Charisma is as seductive as it is elusive; its powers are hard to resist and equally hard to pinpoint. But in recent years, researchers have been studying this seemingly intangible quality—the je ne sais quoi that separates, say, a Bill Clinton from an Al Gore—and making it concrete. In doing so, they've taken what we think of as a mysterious gift and distilled it down to a science.
The Charisma Recipe
Charisma has three main ingredients, according to Ronald Riggio, PhD, professor of leadership and organizational psychology at Claremont McKenna College. They are expressiveness (a talent for spontaneously striking up conversations and easily conveying feelings); control (the ability to fine-tune your persona to fit the mood and social makeup of any group); and sensitivity (a gift for listening and sussing out other people's mind-sets). "A lot of charisma comes down to how you communicate," Riggio says. "It's your ability to pick up on other people's emotions as well as express your own."
This may sound highly subjective, but MIT computer scientist Alex Pentland, PhD, has found that all three of these traits can be measured empirically by studying the largely unconscious gestures and expressions we all make. For example, a modest amount of fidgeting and nervous energy—which might normally be viewed as a negative—is often a sign that someone is excited about a conversation and wants the other person to catch that same passion. "When a charismatic person connects with someone, their autonomic nervous system becomes aroused—their attention is locked onto that person and they're tingling with energy," Pentland says. One result: They talk faster. In fact, a 2005 study showed that people who speak quickly were rated as more charismatic than those who take their time.
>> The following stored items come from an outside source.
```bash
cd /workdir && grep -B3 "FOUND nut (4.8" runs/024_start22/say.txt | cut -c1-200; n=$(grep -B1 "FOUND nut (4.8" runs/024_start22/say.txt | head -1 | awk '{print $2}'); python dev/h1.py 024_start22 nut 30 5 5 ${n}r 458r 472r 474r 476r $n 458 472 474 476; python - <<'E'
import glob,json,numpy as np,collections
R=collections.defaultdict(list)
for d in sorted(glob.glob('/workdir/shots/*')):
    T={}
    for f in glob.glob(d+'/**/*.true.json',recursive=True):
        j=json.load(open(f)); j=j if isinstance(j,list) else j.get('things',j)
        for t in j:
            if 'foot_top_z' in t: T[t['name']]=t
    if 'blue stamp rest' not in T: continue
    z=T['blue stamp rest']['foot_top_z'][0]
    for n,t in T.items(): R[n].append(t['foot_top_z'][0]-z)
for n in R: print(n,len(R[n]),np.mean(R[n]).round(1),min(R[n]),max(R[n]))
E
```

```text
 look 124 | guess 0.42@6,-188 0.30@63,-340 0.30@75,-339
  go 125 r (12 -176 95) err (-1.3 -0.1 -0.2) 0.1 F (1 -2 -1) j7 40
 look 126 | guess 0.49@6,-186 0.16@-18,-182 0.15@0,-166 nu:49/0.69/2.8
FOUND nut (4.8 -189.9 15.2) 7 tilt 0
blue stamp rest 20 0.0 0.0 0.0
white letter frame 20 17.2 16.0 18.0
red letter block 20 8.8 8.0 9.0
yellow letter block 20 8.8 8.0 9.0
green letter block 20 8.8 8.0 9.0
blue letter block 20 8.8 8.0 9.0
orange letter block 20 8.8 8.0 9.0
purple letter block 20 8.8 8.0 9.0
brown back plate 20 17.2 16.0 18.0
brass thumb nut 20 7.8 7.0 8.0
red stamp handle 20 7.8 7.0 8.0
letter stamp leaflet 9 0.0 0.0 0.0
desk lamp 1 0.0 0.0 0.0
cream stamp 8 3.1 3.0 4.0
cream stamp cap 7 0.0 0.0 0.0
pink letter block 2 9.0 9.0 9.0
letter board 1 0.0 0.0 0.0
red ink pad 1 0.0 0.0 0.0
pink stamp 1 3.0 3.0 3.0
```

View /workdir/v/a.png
A speaking style that's fast yet calm and fluid—no irregular pauses, only a few ums or you knows—is the most charismatic of all, because it shows that a person is confident about herself and her ideas. Charisma also shines through in gestures as simple as nodding your head when another person is talking, holding eye contact, and trading smiles, sures, and uh-huhs, which all demonstrate that you're listening—and ascribing importance—to what's being said. (TV hosts like Meredith Vieira and Kelly Ripa have made an art of that give-and-take.)
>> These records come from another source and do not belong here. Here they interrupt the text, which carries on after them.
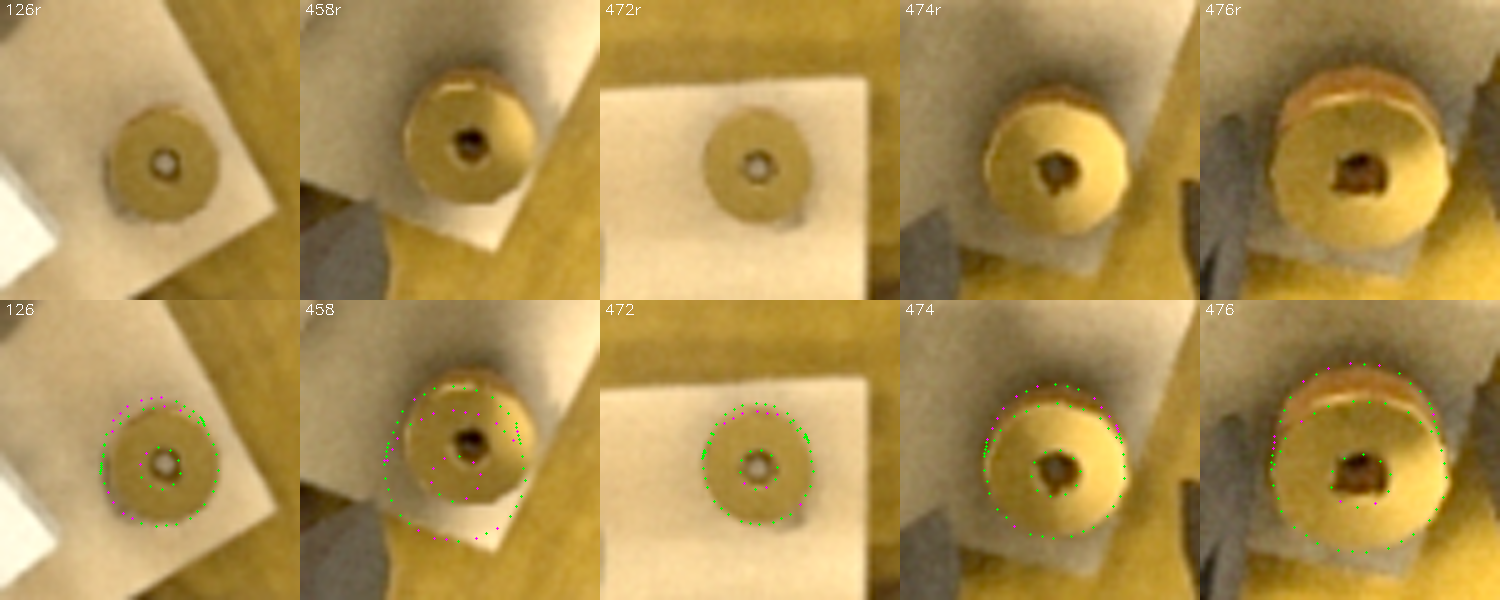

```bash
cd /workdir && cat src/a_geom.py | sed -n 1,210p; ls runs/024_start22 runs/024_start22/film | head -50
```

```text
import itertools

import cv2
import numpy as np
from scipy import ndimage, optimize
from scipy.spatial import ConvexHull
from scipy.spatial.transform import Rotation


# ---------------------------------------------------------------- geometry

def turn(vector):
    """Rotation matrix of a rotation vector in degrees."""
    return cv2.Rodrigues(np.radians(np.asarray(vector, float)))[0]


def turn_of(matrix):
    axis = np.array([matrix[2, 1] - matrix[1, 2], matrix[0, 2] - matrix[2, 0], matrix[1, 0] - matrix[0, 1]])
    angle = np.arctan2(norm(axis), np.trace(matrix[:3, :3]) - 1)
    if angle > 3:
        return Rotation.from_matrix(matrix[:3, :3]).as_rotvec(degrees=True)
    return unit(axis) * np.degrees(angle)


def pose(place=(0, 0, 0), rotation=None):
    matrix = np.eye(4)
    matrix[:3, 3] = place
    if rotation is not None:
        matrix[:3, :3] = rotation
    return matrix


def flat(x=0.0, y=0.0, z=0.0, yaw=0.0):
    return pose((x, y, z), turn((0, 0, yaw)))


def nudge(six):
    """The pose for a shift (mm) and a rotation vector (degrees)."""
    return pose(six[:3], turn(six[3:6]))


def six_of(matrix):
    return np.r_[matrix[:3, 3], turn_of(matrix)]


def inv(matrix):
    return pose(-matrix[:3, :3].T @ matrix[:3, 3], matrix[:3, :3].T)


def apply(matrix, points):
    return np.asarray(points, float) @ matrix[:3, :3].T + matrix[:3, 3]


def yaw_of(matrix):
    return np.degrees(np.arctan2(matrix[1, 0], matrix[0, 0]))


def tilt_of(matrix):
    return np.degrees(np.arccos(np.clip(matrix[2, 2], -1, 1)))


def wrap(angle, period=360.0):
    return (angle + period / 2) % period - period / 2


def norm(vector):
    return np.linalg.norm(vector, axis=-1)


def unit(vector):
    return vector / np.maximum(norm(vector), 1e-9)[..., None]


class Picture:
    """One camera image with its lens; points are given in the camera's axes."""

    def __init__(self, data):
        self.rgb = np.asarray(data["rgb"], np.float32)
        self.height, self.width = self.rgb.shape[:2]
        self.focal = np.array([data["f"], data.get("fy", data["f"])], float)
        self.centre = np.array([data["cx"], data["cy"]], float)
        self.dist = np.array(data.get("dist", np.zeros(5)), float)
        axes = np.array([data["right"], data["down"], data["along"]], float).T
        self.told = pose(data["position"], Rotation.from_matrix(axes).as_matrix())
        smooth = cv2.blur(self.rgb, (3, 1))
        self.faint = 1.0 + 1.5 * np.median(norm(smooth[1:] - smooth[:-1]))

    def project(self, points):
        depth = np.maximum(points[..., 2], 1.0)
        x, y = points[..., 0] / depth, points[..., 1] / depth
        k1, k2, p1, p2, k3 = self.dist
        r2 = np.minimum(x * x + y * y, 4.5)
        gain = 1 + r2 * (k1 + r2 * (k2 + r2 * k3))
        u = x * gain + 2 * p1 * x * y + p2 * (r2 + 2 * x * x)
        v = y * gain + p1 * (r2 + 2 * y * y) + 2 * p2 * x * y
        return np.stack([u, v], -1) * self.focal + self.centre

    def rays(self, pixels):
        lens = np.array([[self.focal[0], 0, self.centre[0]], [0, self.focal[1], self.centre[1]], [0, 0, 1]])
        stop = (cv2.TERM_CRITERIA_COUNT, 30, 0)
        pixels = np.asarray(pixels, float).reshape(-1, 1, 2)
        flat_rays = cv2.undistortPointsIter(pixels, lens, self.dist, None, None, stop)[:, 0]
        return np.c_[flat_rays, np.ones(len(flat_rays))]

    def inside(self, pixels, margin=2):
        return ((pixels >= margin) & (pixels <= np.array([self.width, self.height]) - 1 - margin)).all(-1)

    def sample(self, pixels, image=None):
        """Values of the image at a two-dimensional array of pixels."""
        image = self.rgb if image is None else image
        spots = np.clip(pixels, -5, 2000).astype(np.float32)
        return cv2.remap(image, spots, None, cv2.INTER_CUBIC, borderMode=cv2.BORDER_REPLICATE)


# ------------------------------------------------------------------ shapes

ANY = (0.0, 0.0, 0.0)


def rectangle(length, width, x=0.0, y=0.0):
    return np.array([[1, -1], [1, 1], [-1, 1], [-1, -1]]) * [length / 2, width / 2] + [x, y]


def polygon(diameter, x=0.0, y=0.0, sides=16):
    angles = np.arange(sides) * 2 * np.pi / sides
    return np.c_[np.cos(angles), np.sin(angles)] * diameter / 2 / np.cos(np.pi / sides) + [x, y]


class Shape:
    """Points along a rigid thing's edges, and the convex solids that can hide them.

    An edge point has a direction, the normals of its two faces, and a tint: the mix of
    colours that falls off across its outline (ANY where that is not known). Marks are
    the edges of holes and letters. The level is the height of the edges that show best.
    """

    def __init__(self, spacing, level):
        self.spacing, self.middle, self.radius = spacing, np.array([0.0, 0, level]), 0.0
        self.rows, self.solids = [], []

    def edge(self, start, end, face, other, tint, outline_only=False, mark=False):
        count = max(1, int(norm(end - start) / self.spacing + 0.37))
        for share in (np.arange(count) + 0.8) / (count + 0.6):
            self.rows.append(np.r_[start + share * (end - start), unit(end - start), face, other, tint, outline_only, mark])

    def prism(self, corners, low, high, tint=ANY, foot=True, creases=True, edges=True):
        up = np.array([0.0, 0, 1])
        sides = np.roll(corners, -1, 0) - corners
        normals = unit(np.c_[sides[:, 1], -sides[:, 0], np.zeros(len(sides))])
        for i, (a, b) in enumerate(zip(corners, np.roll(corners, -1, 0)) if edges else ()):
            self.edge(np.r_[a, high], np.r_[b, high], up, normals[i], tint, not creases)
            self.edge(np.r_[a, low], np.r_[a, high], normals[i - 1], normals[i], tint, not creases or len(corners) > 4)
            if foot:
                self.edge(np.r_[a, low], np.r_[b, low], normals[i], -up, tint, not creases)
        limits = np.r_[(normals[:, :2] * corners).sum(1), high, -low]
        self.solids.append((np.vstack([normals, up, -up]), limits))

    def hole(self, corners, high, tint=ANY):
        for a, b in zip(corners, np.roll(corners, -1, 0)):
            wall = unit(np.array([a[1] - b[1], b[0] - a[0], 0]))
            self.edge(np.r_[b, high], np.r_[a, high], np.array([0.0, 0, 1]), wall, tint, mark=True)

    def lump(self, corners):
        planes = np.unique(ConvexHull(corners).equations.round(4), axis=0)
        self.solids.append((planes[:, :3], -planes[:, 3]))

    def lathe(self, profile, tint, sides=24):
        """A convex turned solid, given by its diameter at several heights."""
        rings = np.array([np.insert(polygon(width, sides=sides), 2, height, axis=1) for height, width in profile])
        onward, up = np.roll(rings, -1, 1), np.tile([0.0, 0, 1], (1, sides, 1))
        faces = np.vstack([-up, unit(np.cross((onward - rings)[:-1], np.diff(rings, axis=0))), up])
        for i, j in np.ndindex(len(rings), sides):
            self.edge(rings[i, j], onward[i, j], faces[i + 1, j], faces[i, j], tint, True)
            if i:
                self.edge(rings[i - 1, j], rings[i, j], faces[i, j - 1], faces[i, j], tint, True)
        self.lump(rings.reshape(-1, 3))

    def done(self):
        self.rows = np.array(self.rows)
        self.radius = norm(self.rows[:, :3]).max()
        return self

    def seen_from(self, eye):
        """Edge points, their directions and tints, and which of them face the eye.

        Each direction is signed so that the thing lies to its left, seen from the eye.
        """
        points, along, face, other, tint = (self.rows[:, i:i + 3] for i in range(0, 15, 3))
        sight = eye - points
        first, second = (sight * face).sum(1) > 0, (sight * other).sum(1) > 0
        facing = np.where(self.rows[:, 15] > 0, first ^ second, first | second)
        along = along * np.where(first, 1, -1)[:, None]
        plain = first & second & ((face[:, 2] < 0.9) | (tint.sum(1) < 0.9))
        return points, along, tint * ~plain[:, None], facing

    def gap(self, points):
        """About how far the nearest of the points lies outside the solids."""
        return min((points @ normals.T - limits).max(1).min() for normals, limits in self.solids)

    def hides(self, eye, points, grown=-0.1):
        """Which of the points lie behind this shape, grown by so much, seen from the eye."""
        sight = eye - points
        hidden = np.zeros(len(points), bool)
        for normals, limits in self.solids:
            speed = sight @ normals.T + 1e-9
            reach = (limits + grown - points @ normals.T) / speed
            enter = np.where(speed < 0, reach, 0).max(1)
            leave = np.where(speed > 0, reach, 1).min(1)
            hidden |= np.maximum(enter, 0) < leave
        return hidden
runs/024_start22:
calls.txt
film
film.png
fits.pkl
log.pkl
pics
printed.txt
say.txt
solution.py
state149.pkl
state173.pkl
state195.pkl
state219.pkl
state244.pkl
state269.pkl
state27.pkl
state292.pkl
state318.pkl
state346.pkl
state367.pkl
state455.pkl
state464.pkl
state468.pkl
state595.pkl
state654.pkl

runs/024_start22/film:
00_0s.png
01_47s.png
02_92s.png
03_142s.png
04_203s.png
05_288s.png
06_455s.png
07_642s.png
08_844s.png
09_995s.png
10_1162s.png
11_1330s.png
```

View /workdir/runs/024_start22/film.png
Such mimicking behaviors create a feedback loop that helps two people bond. "If we're nodding at and copying each other, we feel empathetic," Pentland explains. "Our bodies produce endorphins—natural opiates, basically. It's like being engaged in a synchronous dance." In fact, the "mirror neurons" that light up are the same ones activated in a baby's brain when she tries to copy her mother's facial expressions.